Hi, all, Speaking as an *individual* contributor (i.e., with my RG-chair hat "off"): On 6/8/2010 9:57 AM, Joe Touch wrote:
----------------------------------------------------- Starting questions: 1. how do you define VNs?
I define them as composed of virtual routers, virtual hosts, and virtual links.
A virtual link is the easiest to define - it is a tunnel over some existing network path, i.e., with an additional layer of encapsulation that is used solely for the VN, but which is otherwise not needed.
A virtual host is a source or sink of packets on a virtual link. A virtual router forwards packets between virtual links.Note that nothing about these definitions specifies a boundary, i.e., inside a single machine, etc. I don't think those boundaries are meaningful in the base Internet anyway.
I.e., IMO, virtual has nothing per se to do with "logical". I.e., a set of devices on a network that source/sink packets with a single network address act as a single logical host. That's not 'virtual' to me, though most 'virtual' things tend to be logical, not all logical things are virtual.
1.a. what are the key components?
See above; virtual link, virtual router, and virtual host.
1.b. what is the relationship between these components?
See above; hosts source/sink packets, and routers forward them. When a router sources/sinks packets, IMO it acts as a host on the network for those messages.
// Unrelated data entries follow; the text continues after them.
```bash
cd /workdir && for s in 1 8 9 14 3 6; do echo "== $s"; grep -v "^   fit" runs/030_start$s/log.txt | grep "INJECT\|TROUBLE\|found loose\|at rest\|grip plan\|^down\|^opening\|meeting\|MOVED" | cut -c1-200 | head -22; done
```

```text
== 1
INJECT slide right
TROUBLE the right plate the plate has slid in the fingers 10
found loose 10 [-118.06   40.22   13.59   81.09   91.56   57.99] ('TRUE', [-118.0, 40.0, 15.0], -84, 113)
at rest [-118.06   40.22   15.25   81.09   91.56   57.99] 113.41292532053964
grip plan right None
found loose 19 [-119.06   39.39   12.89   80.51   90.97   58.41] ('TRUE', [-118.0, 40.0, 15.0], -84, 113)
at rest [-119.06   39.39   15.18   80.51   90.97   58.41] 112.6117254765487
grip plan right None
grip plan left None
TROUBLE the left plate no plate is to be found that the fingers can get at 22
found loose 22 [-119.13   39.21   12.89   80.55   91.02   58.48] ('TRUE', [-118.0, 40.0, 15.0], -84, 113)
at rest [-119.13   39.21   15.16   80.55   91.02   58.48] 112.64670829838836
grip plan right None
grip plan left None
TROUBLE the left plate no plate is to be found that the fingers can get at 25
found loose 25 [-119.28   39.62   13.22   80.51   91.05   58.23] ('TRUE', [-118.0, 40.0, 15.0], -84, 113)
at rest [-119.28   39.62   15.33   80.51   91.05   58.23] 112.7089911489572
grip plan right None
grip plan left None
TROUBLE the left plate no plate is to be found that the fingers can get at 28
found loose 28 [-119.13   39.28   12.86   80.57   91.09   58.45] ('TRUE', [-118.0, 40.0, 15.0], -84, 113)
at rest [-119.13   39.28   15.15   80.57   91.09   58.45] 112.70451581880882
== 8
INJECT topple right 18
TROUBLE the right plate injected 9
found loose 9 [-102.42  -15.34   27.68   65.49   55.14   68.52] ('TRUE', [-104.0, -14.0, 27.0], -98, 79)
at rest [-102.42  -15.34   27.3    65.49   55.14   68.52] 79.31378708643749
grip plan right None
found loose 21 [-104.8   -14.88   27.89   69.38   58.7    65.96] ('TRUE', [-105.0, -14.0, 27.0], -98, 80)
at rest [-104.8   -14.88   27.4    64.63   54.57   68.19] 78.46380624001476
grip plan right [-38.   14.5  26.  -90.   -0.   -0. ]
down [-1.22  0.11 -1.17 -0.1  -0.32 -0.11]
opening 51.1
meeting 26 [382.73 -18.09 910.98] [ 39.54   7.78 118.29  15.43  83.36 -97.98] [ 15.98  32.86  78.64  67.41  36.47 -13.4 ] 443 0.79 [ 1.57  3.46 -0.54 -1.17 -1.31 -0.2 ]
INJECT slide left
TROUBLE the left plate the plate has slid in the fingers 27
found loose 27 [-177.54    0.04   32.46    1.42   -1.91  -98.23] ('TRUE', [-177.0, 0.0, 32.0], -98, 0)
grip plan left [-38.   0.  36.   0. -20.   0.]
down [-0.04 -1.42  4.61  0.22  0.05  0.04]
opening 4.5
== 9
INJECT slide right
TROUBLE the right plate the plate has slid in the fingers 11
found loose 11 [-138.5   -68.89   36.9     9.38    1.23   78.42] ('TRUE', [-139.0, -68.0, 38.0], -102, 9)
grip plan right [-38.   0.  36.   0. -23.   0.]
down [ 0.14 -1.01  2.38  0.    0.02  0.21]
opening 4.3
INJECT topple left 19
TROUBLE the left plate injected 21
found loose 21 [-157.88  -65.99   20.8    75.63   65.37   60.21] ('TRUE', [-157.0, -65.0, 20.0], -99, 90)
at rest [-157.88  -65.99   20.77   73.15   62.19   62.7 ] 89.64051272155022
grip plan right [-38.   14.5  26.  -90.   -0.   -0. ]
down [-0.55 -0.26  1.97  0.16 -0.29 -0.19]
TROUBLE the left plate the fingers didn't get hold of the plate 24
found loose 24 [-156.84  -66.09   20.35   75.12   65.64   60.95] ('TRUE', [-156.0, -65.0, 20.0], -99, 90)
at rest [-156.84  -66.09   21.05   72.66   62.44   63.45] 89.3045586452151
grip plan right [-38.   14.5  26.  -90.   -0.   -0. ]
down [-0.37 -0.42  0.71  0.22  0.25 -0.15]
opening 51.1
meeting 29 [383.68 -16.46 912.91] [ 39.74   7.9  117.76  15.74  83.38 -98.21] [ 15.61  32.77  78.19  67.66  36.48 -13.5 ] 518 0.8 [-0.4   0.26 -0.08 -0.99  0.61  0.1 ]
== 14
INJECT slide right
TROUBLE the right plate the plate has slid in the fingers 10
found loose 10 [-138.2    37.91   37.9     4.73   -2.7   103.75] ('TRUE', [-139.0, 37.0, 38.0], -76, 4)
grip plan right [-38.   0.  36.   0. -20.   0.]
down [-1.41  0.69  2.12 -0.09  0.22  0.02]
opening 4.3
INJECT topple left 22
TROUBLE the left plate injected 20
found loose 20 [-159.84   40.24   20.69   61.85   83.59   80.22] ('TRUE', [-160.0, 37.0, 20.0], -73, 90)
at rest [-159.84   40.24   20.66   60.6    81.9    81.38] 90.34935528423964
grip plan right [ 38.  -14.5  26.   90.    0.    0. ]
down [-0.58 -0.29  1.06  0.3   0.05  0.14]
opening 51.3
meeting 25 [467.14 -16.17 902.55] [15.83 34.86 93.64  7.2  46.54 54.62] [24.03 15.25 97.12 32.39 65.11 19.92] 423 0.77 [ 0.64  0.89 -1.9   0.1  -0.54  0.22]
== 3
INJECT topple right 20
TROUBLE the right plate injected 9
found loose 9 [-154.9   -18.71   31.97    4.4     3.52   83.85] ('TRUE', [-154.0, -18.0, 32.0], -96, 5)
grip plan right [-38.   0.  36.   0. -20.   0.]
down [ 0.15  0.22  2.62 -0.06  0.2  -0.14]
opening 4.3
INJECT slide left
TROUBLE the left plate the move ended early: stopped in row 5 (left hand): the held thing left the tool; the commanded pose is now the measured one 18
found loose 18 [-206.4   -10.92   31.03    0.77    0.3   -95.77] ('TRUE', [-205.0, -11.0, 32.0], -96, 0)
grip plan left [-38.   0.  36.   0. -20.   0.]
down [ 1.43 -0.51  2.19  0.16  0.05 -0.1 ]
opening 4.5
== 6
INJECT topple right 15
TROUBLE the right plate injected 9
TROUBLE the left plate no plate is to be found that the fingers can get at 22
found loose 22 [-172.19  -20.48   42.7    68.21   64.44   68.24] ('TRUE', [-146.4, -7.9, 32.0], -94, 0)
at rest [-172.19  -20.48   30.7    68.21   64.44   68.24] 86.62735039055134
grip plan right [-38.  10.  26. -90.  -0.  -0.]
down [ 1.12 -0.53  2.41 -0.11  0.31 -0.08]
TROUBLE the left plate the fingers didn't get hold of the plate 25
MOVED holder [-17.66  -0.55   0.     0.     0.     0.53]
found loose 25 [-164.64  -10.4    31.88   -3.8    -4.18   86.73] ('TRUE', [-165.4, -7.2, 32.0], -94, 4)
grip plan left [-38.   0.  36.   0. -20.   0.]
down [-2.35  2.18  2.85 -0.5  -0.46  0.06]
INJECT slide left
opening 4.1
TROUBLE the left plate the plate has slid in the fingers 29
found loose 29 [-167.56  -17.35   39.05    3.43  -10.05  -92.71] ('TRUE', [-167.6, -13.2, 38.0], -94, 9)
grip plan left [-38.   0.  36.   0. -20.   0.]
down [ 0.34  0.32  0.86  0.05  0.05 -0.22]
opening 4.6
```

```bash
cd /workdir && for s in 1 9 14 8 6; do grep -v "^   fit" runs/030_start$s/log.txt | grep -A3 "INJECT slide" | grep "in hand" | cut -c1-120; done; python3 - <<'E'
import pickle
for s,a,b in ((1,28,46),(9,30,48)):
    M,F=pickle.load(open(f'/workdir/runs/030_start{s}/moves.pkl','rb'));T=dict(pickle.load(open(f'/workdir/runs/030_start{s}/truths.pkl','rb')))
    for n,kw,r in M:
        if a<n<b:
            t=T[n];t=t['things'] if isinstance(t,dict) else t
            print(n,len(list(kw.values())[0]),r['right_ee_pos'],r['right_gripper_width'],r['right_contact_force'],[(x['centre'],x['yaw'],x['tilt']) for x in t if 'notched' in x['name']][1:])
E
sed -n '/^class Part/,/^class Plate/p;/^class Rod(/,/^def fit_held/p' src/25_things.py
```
1.c. what is the characteristic behavior/capability of the resulting system?
I think that the defining characteristic of a VN is that it allows an existing network to concurrently emulate another, distinct and separate network.
2. what are VNs used for?
Protection: keeping concurrent uses of a network from interfering with each other.
Abstraction: presenting the application (whether user layer, routing, etc.) with a simpler or desired topology that need not match the physical connections. E.g., as with DHTs, hypercubes, rings, etc. This also includes presenting a topology that is either much larger or smaller than the physical, i.e., that doesn't match in scale either.
Sharing: allowing a single set of resources to be concurrently used for multiple, separate purposes.
NB: these are identical to the reasons why virtual memory is useful
3. what are they key challenges?
> for each challenge: > - define the challenge > - explain why it is hard > - provide some references to those working on solutionsChallenge: mapping logical components onto virtual ones - which I consider the 'provisioning' step of a conventional physical network.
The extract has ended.